First: I'm sure it doesn't, but if this whole conversation is dependent on the Big Model's conception of specific kinds of authority (eg, content vs situation vs whatever the rest are), then fine. I'm not committed to how it partitions up pieces of authority.
Here's the incomplete list you suggested of ways a game can foster assent:
Provoking a contribution
Assigning responsibility
Providing constraint
Asking a question
Inspiring a contribution
Assigning authority
Helping form a contribution
Providing instruction
Providing a model to follow
Granting permission
Making a suggestion
Interrupting your contribution
Anticipating your contribution
Calling for affirmation
Holding your contribution in suspense
I see prompts and constraints all over the place in AW with tags, size, wants, surplus, obligations.
On the MC side, things like
tell them the consequences and ask or
turn their question back on them angle towards provoking a contribution, providing constraint, interrupting your contribution, granting permission...
But I can't let go, man! The running thread through these,
the thing they are all predicated on, is assigning authority. The MC decides what the possible consequences are. The MC decides when to relinquish her authority and ask the players what the burn flats look like or whatever. Furthermore, we agree it's at least a piece of pretty much all the components of AW, and you've further agreed it's an important piece of pretty much every game ever.

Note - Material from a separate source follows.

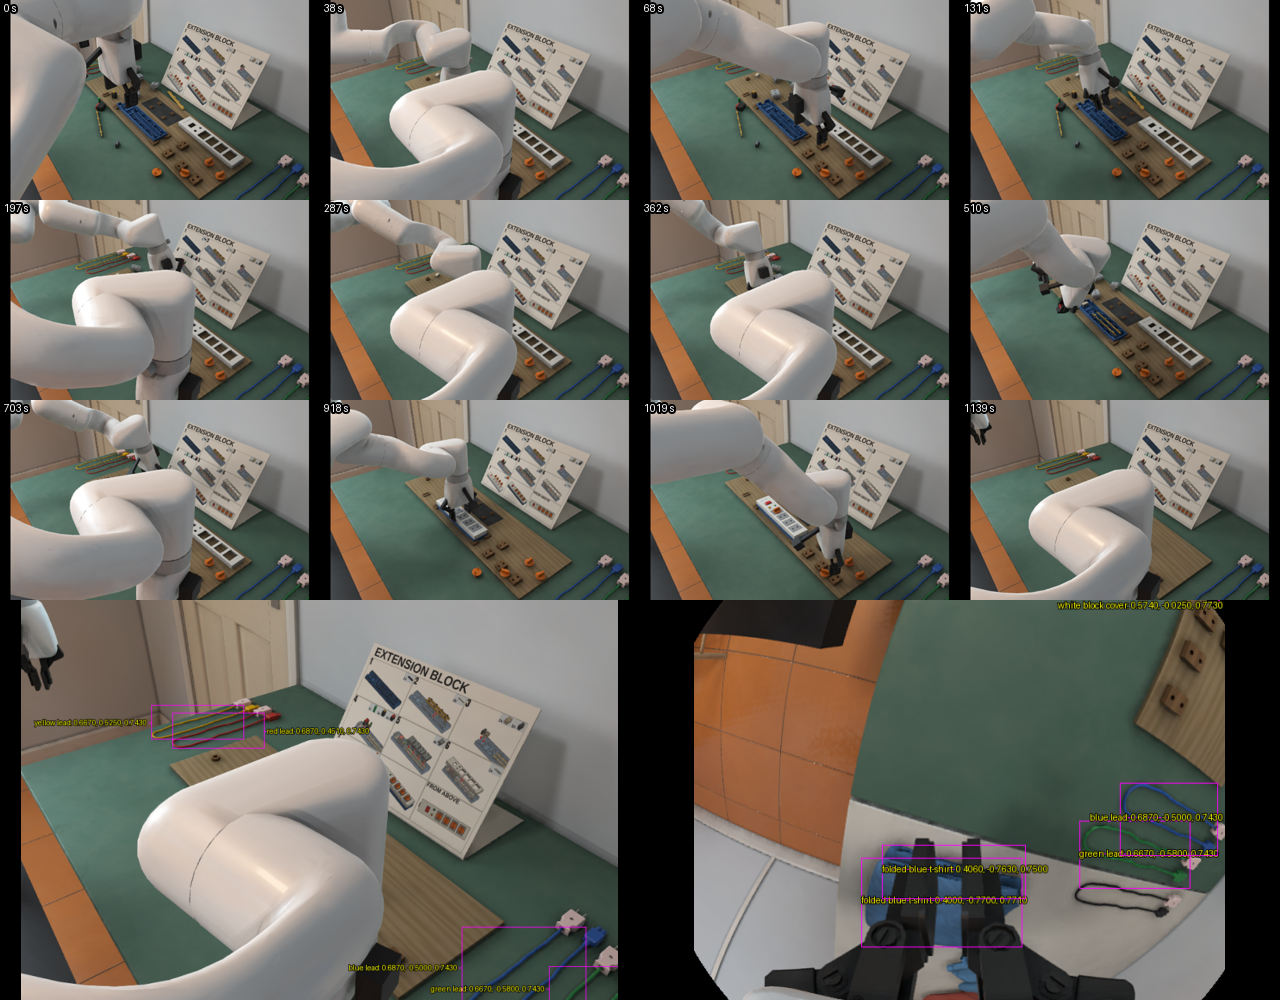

How is that not devastating to the claim that assigning authority is not a uniquely useful or fundamental way of fostering assent? I mean, I get that you don't accept my claim that these things are predicated on assigning authority (that's literally the substance of your claim). But how is that? Are you willing to, you know, show your work on this one as you did with GNS?
PS -- I know you're likely tired of this, and you've elsewhere indicated this is a super busy time for you, so if not then just say so and I'll stop bugging you. This is genuine confusion and a desire to understand on my part, not some attempt to get you riled up and certainly not to undercut what you're doing.
Paul T: Fiasco doesn't exactly ignore authority altogether. Doesn't it care about who establishes a scene and who resolves it? Doesn't it even go so far as to care about who
decides who will establish and resolve?